Também não há muito tempo, na televisão, vi uma entrevista relacionada com a guerra colonial, em que um simples soldado dizia que tinha ido para a Guiné a pensar na «cena» colonial... Mas que tinha ficado esclarecido logo no primeiro dia: ao contrário do que ouvira em relação a Angola e Moçambique, só via «pretos»; brancos, só os soldados e alguns comerciantes libaneses.
Além disso, no caso especial da Guiné-Bissau, o êxito militar da sua luta contribui para a própria libertação do povo português (embora já saiba que o caro retornado vai lembrar o desperdício gratuito que depois ocorreu). Houve portanto, mais que uma relação colonizado / colonizador, uma troca simbólica que permanece na memória colectiva, um respeito maior entre povos.
É decerto uma relação mais positiva que a do «ressentimento», que muitos querem impor, com esse género de discursos. Os contactos entre os povos, com todos os erros que inevitavelmente implicaram, não podem ser condenados a priori, só porque é «politicamente correcto»: há que conhecer a história e distinguir-lhe os contornos.
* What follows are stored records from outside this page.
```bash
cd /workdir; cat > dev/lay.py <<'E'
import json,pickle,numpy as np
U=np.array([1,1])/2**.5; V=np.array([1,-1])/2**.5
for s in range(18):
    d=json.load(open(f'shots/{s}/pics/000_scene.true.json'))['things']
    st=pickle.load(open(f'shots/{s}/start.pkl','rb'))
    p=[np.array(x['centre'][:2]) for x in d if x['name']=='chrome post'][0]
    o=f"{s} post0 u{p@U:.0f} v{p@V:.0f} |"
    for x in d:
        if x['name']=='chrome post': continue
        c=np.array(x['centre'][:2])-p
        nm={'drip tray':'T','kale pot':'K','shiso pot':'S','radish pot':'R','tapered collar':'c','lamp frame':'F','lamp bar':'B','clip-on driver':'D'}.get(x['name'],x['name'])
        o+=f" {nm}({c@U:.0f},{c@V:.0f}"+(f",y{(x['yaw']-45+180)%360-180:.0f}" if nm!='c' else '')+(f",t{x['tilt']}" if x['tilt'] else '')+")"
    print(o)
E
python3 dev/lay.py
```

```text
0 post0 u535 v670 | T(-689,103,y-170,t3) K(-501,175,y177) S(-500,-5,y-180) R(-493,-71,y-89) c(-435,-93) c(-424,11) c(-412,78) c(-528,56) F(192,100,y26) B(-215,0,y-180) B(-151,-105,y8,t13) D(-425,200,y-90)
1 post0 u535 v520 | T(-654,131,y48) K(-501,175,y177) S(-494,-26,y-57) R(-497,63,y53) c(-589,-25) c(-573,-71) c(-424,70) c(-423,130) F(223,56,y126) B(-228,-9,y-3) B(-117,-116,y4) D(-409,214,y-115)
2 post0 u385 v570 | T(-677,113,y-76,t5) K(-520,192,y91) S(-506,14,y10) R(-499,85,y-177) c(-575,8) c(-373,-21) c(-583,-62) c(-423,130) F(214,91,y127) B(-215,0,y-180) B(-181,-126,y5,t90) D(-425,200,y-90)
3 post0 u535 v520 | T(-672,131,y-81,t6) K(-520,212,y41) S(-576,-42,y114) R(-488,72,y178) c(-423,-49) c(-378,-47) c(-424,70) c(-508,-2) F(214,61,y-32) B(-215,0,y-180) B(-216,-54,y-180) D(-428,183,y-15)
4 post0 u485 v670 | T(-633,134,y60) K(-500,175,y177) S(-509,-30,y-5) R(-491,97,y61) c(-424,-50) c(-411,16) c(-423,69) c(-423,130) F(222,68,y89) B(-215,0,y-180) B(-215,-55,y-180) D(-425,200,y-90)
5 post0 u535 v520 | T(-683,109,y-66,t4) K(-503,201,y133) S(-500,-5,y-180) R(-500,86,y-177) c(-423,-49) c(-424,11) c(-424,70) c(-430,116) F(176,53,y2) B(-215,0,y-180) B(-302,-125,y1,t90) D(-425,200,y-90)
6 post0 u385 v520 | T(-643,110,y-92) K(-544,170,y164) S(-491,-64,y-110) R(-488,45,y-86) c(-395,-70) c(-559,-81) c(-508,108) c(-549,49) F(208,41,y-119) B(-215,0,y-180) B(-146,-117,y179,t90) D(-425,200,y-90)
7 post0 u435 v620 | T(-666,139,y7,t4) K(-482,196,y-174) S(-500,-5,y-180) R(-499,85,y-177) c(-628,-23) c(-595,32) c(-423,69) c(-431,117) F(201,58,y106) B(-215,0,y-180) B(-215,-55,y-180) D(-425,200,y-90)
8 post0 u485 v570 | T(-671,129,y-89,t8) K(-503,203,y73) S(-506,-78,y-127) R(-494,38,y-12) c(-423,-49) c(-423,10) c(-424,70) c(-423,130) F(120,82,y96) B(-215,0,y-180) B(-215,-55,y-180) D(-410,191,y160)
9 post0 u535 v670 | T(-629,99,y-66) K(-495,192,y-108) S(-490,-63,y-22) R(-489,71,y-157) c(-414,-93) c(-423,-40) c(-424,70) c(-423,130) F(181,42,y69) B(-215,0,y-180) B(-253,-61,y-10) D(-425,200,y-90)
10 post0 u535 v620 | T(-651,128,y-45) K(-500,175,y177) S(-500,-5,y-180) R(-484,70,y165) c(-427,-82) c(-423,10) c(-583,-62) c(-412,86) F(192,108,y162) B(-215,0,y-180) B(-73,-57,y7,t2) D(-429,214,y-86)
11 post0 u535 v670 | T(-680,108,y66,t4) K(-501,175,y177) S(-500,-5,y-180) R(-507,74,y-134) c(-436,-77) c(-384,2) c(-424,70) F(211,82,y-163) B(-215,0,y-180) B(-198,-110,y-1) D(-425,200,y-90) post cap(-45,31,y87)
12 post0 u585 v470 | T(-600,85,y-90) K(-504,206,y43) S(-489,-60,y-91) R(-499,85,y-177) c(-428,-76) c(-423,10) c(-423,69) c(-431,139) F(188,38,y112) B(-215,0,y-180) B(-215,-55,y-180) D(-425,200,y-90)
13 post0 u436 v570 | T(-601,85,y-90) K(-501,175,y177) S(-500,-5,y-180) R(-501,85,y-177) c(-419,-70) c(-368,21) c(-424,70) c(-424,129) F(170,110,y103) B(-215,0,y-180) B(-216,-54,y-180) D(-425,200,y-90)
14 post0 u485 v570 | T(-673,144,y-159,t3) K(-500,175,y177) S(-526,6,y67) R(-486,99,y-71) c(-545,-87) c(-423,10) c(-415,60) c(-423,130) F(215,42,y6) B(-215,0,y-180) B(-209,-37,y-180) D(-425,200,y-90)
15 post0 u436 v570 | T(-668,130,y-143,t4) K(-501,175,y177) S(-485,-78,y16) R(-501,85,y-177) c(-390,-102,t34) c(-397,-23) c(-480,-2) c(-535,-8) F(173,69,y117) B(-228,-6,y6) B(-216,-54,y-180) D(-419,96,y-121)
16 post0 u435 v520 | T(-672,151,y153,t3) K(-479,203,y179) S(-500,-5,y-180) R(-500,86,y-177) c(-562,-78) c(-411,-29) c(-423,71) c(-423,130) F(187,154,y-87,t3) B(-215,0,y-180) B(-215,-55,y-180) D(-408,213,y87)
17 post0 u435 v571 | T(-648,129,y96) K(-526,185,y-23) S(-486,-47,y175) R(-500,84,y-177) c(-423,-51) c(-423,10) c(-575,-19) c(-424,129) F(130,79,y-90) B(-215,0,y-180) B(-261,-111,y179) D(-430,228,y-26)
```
E acabo, neste contexto, com um «rebuçado» para si, caro retornado assíduo a este blog, lembrando um inimigo (e portanto insuspeito) de princípios do século XVII, Pieter Van Dam, um funcionário da Companhia das Índias (holandesas), que, questionado pelos directores sobre as razões dos poucos progressos obtidos numa expedição diplomática para o estabelecimento de novas feitorias, respondeu que, incompreensivelmente e mal grado o seu comportamento vaidoso e arrogante, as extorsões fiscais que praticavam, entre outros traços pouco recomendáveis de carácter, os portugueses eram preferidos pelos indígenas, em relação a outros europeus.
Aproveito para propor à CPLP a adopção do Padre António Vieira como patrono da organização. Nas palavras de Miguel Torga:
Mestre de Fernando Pessoa
No V Império que sonhou, sonhava
o homem lusitano à medida do mundo.
E foi ele o primeiro, original
no ser universal.
Boa Noite
Meus caros senhores, penso que cada um defende o seu pão de cada dia. Tanto o didinho, o emplastro, o doka, o aly todo mundo defende o que lhe agrada e por mim é normal. Mais há certos textos de vocês que me chocam porque os senhores escrevem as vossas ideias e posições como sendo o verdadeiro e correcto. O que os senhores escrevem têm de dizer claramente que é a vossa opinião.
Na parte que me toca, acho suficientemente claro: semeio frequentemente o texto com «julgo que»; «na minha opinião», etc. Nunca me apresentei como jornalista ou pretendi ser imparcial. Mas o caso dos blogues guineenses é um pouco como tudo o resto: com tanta oferta, é preciso espírito crítico para fazer uma síntese e construir a sua opinião.
E, no meu caso pessoal, não estou dependente de quaisquer eventuais proventos auferidos com o blogue; pelo contrário, o tempo que gasto com ele, faz-me perder dinheiro e, muitas vezes, estar menos disponível do que gostaria para a minha família.